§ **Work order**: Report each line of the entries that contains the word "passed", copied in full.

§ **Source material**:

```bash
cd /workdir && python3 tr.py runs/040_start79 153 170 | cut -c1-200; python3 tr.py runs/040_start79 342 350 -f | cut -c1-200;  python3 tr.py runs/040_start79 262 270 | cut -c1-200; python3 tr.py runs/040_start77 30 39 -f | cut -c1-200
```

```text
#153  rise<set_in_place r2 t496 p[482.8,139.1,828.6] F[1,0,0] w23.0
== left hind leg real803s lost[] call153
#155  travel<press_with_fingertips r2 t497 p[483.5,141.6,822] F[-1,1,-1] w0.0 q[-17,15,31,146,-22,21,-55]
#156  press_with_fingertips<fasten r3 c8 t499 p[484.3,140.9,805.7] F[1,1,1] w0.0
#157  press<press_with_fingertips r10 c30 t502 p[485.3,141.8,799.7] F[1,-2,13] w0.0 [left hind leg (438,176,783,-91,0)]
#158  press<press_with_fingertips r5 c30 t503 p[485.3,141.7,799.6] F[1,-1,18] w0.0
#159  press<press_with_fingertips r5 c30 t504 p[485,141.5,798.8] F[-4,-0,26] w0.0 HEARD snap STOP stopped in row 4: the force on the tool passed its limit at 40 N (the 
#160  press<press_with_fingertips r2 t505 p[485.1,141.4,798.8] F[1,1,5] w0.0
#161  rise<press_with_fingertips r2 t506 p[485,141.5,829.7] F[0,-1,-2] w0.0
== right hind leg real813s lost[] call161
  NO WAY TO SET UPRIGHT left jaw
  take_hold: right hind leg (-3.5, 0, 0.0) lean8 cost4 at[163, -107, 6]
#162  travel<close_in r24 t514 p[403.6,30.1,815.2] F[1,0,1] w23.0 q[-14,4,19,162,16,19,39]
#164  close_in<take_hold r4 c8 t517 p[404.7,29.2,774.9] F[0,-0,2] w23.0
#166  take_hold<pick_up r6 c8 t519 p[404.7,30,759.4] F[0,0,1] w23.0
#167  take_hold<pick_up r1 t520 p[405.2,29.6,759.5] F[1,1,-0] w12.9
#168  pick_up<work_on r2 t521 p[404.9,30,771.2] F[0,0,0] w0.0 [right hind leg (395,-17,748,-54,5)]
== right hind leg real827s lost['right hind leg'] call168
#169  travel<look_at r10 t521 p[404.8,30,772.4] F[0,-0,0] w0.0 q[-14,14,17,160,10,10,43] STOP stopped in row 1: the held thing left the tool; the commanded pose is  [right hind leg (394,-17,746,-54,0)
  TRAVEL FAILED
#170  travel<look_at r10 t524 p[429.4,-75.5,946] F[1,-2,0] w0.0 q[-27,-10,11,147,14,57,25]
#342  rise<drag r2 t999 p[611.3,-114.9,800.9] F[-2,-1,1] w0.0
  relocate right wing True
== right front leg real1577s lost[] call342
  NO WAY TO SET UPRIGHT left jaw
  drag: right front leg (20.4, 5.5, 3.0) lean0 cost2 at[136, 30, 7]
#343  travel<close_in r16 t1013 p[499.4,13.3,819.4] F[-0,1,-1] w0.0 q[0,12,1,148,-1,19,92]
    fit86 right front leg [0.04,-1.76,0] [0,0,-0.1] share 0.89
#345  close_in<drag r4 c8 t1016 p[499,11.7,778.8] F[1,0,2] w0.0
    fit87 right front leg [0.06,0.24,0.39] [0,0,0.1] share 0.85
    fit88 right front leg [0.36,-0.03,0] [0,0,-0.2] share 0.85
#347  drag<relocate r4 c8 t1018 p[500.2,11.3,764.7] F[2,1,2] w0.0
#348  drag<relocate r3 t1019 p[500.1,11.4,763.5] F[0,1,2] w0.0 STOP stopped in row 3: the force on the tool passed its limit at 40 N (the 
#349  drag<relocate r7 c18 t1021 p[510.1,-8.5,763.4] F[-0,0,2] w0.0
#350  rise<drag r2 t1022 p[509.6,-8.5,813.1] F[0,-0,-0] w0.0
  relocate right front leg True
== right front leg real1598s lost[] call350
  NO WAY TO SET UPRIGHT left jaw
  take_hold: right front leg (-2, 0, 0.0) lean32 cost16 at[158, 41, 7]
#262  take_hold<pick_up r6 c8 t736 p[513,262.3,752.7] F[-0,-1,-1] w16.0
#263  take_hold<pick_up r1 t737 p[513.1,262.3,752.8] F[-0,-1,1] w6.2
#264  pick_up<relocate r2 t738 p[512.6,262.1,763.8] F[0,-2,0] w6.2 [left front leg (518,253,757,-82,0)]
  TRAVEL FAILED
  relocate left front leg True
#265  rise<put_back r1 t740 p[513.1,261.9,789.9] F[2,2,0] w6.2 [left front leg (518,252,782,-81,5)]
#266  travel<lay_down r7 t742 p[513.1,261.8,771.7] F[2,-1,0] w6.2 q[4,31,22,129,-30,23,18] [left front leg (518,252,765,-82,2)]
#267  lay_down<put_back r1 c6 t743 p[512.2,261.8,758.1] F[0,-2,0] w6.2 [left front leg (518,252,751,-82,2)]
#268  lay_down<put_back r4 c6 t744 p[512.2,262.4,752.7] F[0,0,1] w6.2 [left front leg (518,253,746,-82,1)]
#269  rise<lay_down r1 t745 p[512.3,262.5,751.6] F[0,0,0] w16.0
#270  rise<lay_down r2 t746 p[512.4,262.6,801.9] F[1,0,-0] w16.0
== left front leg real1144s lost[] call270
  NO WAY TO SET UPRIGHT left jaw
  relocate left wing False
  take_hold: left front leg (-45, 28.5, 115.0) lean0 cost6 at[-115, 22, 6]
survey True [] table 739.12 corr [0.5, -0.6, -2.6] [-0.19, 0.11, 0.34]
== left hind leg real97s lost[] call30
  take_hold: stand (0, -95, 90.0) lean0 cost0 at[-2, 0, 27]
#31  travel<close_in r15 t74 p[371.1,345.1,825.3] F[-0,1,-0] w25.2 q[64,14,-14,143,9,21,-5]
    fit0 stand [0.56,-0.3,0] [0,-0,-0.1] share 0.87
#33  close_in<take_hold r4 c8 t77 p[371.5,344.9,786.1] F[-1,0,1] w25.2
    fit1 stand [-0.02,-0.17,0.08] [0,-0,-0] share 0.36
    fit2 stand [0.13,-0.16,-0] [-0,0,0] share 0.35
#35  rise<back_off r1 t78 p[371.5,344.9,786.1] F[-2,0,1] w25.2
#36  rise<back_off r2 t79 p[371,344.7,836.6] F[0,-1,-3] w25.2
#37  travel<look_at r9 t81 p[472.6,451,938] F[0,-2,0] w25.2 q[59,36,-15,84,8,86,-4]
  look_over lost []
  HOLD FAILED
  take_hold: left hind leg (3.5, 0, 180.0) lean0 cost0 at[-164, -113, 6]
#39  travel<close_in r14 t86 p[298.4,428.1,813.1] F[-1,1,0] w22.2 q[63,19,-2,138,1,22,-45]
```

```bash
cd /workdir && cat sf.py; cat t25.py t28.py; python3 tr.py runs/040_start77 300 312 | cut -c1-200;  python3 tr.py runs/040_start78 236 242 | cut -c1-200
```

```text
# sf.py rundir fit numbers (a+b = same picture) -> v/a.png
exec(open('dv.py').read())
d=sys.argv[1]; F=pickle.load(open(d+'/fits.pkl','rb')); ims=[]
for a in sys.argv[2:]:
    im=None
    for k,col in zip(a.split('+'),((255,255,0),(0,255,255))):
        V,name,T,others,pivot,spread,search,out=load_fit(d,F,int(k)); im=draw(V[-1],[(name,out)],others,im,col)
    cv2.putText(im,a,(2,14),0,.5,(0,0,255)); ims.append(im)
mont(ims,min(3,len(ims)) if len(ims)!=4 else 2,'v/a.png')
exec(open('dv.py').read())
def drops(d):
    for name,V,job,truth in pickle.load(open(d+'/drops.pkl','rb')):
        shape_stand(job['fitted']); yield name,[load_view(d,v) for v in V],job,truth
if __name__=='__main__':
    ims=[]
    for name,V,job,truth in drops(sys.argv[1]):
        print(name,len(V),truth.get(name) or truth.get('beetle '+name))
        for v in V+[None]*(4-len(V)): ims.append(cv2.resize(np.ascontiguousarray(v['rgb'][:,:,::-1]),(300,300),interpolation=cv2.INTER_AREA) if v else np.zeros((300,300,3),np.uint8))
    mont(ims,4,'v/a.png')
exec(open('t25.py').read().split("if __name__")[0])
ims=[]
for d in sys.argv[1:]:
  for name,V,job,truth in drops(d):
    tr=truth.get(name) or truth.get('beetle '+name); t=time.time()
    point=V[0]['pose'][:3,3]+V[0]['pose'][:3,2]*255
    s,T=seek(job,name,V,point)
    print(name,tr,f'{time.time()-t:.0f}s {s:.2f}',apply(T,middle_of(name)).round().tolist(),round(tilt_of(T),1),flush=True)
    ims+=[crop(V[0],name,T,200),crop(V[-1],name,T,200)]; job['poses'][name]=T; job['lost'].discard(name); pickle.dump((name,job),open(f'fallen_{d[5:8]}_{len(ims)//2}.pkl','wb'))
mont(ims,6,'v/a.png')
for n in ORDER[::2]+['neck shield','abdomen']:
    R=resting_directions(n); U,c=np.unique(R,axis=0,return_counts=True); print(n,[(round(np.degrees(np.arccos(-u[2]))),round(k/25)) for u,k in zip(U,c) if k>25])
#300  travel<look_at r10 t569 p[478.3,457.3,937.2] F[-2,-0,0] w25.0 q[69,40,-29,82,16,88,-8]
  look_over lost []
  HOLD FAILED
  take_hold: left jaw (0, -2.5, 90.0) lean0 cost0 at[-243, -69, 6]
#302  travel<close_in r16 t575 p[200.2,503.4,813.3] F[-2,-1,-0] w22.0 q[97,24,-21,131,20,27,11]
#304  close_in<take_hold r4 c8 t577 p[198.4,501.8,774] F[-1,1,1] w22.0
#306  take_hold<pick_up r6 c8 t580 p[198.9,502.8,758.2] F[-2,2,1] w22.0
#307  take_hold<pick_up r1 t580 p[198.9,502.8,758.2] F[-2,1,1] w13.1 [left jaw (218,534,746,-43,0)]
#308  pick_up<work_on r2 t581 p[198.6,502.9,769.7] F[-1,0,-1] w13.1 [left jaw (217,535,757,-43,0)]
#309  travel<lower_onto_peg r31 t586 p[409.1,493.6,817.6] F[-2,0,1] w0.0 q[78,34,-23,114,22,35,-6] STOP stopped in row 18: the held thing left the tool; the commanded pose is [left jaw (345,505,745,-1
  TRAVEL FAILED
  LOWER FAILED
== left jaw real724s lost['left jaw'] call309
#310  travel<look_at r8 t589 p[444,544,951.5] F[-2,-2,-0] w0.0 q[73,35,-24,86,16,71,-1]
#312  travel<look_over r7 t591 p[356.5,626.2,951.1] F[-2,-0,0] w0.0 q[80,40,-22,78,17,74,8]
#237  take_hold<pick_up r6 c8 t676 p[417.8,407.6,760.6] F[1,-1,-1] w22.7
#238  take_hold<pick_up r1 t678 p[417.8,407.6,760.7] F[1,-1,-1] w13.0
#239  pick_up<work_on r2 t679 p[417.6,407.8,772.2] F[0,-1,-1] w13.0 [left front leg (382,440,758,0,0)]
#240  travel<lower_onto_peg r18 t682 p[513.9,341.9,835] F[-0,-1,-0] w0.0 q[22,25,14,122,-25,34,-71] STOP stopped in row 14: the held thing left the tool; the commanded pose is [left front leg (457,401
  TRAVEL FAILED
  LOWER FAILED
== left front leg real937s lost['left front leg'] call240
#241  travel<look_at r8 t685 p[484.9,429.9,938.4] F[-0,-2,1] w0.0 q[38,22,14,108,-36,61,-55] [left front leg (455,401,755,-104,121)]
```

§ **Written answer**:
#159  press<press_with_fingertips r5 c30 t504 p[485,141.5,798.8] F[-4,-0,26] w0.0 HEARD snap STOP stopped in row 4: the force on the tool passed its limit at 40 N (the 
#348  drag<relocate r3 t1019 p[500.1,11.4,763.5] F[0,1,2] w0.0 STOP stopped in row 3: the force on the tool passed its limit at 40 N (the 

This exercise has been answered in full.